With the recent election in B.C. and the upcoming U.S.A. election and the general politicalization of COVID-19, it’s likely there’s been a lot of political talk around the figurative water cooler lately—or the #water_cooler Slack channel, if you have one.
Politics in the workplace can be a sensitive subject even at the best of times. Harvard Business Review discusses managing teams with differing political views, noting how this year’s high-stakes presidential election in the United States, as well as “the Covid-19 health emergency and continued social unrest over racial injustice, is affecting employees as people, and it’s also affecting how they show up at work”.
It’s difficult to outright ban discussing politics in the workplace, as politics can impact people’s jobs—either directly or indirectly—as well as their lives outside of work. We recommend offering clear guidelines as managers and HR professionals about what is appropriate workplace conversation, as well as making it clear that any form of disrespectful dialogue or discrimination will not be tolerated.
As an HR practitioner, you can ensure that employees act civilly to one another and help mediate any conflicts, but also help prevent them.
Continue reading to learn more about how to manage teams with conflicting political views.
Your company may not have any apparent divisive political opinions, but it’s still important to consider what issues might arise.
The challenge is to ensure that even if tensions are running high, employees remain both professional and respectful.
It’s also important to be aware of your employees’ rights when it comes to expressing their political views, and what your obligations are as their employer to protect those rights. We advise consulting with your labour board or a professional legal advisor if you require specific clarification.

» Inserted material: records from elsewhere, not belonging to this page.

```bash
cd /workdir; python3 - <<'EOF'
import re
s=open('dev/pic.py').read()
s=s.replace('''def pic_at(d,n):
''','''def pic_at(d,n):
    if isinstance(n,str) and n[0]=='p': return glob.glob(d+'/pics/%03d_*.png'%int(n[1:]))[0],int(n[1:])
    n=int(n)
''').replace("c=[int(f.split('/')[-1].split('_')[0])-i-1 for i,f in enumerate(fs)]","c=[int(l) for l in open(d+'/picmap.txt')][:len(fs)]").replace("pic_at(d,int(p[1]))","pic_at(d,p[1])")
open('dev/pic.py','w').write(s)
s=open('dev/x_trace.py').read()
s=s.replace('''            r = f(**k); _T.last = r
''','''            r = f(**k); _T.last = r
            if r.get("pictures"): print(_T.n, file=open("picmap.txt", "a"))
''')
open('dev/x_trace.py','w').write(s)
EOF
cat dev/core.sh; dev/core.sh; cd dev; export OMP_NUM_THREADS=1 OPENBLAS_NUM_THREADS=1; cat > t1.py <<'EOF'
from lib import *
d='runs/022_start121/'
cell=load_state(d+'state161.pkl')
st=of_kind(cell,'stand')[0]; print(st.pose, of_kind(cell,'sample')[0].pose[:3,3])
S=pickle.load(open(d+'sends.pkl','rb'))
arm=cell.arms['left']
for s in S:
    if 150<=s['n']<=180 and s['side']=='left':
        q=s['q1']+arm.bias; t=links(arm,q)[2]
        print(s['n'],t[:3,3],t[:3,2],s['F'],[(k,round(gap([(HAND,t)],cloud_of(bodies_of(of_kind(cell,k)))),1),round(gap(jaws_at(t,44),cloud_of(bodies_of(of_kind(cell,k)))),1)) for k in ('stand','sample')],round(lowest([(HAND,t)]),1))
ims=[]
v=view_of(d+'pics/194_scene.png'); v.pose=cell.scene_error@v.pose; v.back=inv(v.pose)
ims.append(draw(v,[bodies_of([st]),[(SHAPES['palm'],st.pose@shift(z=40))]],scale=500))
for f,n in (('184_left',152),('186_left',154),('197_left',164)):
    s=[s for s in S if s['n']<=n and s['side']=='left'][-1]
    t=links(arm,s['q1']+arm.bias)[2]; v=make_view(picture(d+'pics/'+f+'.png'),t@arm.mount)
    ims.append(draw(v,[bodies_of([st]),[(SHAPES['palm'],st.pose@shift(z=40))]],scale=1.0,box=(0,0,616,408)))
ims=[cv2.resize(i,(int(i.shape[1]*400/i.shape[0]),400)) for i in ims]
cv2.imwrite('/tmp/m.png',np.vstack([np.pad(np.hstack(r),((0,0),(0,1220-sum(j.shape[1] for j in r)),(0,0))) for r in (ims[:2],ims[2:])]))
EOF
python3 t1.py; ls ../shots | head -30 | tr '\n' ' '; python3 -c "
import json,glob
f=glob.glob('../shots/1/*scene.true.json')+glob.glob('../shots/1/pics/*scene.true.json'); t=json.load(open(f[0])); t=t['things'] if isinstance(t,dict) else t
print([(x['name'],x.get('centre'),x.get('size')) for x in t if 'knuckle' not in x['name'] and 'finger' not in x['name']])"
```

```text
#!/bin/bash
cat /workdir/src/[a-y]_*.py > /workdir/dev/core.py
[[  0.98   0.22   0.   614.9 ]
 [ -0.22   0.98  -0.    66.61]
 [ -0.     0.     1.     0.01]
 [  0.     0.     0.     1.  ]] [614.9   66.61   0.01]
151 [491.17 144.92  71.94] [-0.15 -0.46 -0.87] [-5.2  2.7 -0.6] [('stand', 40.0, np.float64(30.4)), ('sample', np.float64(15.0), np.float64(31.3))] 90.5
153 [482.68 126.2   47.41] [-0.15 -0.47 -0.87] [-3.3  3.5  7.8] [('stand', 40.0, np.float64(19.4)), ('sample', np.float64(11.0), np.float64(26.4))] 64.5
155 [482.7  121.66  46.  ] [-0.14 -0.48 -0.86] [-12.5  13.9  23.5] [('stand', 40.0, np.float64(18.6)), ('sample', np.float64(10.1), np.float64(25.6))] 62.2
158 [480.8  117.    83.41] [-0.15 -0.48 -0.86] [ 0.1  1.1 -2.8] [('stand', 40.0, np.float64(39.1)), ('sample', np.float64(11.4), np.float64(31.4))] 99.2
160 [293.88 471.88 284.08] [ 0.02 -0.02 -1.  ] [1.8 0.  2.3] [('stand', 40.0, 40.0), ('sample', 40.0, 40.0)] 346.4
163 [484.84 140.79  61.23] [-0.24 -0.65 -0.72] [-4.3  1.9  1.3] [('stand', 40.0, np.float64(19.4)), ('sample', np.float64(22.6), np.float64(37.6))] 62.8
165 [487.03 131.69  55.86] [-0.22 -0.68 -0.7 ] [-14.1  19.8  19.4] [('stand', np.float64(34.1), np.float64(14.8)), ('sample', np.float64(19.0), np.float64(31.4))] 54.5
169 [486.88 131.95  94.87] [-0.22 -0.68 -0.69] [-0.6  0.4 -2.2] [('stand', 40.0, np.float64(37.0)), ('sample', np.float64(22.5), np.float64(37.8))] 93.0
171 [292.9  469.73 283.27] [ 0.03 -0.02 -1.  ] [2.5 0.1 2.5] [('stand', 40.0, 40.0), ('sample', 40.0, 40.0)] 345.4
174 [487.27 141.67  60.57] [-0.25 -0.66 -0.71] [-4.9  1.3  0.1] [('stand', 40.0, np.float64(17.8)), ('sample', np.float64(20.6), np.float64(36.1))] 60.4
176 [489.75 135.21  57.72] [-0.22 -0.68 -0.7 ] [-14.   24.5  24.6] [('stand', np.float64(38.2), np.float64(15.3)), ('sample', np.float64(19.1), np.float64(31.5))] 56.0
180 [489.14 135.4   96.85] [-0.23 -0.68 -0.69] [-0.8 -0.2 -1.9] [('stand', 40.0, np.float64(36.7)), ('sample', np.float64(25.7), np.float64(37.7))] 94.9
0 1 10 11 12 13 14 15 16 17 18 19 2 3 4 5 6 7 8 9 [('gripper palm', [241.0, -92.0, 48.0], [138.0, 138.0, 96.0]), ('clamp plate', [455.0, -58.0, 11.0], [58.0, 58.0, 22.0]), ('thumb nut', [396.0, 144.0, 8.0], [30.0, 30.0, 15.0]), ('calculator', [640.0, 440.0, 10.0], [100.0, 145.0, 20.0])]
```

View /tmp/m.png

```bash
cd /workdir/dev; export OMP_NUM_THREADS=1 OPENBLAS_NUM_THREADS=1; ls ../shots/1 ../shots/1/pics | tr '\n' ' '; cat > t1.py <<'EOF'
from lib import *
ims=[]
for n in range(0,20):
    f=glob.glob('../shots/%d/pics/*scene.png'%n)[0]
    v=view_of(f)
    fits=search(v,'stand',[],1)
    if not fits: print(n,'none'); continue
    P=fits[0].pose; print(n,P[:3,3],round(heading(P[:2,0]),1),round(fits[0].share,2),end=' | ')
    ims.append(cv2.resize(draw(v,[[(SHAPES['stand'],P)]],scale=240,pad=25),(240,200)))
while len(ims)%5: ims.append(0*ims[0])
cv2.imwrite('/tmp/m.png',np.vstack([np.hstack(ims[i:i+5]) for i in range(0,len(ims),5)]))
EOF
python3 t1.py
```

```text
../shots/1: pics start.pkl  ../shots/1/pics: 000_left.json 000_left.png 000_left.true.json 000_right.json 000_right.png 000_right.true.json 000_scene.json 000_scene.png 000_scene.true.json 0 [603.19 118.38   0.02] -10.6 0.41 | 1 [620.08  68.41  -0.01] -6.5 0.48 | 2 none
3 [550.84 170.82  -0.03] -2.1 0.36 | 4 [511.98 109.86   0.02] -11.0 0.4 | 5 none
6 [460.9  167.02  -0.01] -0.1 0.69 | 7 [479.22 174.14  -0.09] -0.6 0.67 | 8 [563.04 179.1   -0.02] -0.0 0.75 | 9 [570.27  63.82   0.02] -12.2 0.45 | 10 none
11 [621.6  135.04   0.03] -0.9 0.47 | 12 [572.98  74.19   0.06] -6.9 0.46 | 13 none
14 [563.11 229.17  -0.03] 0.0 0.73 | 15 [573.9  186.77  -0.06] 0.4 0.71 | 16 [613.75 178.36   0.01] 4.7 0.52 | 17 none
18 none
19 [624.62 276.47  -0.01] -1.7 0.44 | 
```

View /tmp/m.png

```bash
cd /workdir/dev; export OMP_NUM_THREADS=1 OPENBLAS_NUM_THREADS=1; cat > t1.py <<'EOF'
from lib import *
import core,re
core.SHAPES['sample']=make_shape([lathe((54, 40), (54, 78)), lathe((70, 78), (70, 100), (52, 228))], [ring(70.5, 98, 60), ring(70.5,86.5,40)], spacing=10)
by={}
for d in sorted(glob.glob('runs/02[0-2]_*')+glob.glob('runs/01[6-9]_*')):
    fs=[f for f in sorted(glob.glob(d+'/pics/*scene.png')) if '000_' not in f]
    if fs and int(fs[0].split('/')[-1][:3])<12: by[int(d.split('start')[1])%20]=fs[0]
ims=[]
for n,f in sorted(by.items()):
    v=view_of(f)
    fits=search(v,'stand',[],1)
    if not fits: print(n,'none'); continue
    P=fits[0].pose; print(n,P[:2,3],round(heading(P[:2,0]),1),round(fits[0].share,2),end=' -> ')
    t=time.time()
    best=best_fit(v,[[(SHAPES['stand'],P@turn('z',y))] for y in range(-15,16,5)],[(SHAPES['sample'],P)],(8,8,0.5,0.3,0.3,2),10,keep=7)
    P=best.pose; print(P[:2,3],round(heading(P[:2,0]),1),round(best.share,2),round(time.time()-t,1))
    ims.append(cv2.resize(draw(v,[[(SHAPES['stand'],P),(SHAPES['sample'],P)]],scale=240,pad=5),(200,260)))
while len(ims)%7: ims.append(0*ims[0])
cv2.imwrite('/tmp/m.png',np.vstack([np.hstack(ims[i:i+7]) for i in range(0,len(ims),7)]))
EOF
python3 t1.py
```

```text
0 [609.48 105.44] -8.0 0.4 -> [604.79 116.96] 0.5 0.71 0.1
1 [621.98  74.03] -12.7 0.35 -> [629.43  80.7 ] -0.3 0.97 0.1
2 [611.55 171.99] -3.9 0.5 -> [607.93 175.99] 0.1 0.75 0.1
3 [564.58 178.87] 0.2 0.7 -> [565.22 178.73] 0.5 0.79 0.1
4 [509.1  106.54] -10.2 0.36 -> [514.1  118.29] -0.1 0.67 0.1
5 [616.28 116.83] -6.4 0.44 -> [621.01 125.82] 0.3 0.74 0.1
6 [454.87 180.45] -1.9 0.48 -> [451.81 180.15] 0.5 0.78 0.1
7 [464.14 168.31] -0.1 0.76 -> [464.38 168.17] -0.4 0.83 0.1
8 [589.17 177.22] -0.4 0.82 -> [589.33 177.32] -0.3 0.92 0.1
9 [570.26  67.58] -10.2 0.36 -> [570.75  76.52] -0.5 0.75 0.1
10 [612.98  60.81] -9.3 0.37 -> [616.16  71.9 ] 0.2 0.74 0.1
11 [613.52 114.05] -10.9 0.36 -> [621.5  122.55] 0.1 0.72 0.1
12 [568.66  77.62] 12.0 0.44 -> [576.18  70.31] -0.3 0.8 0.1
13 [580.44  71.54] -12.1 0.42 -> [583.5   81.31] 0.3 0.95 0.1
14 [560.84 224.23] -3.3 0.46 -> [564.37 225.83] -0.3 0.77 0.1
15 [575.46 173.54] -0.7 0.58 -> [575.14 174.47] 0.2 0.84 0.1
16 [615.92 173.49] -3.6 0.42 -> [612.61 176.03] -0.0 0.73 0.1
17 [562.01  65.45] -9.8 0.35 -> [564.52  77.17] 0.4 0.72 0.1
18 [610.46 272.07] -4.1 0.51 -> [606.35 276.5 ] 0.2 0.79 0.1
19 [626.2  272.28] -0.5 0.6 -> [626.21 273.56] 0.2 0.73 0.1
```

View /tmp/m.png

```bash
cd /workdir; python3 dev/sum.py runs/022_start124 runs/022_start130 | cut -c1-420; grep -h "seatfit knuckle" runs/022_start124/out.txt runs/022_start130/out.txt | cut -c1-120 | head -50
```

Alison Green on Ask A Manager writes that “[i]t’s possible to have interesting, productive political conversations with your coworkers… but it’s also possible to cross lines, cause tension and even harm your work relationships, so you need to proceed with caution”. Green notes that the most important thing to keep in mind is that some people simply don’t want to discuss politics at work, and that should be respected.
Here are some other things to keep in mind:
- You want to ensure that your advice and policies don’t come across as presumptuous regarding the behaviours and attitudes of any staff members.
- In relation to the above, you want to make sure that your advice is generalized, and not targeted at any specific group or person.
- The focus should be on respectful conversations, but also on ensuring employees feel safe at work.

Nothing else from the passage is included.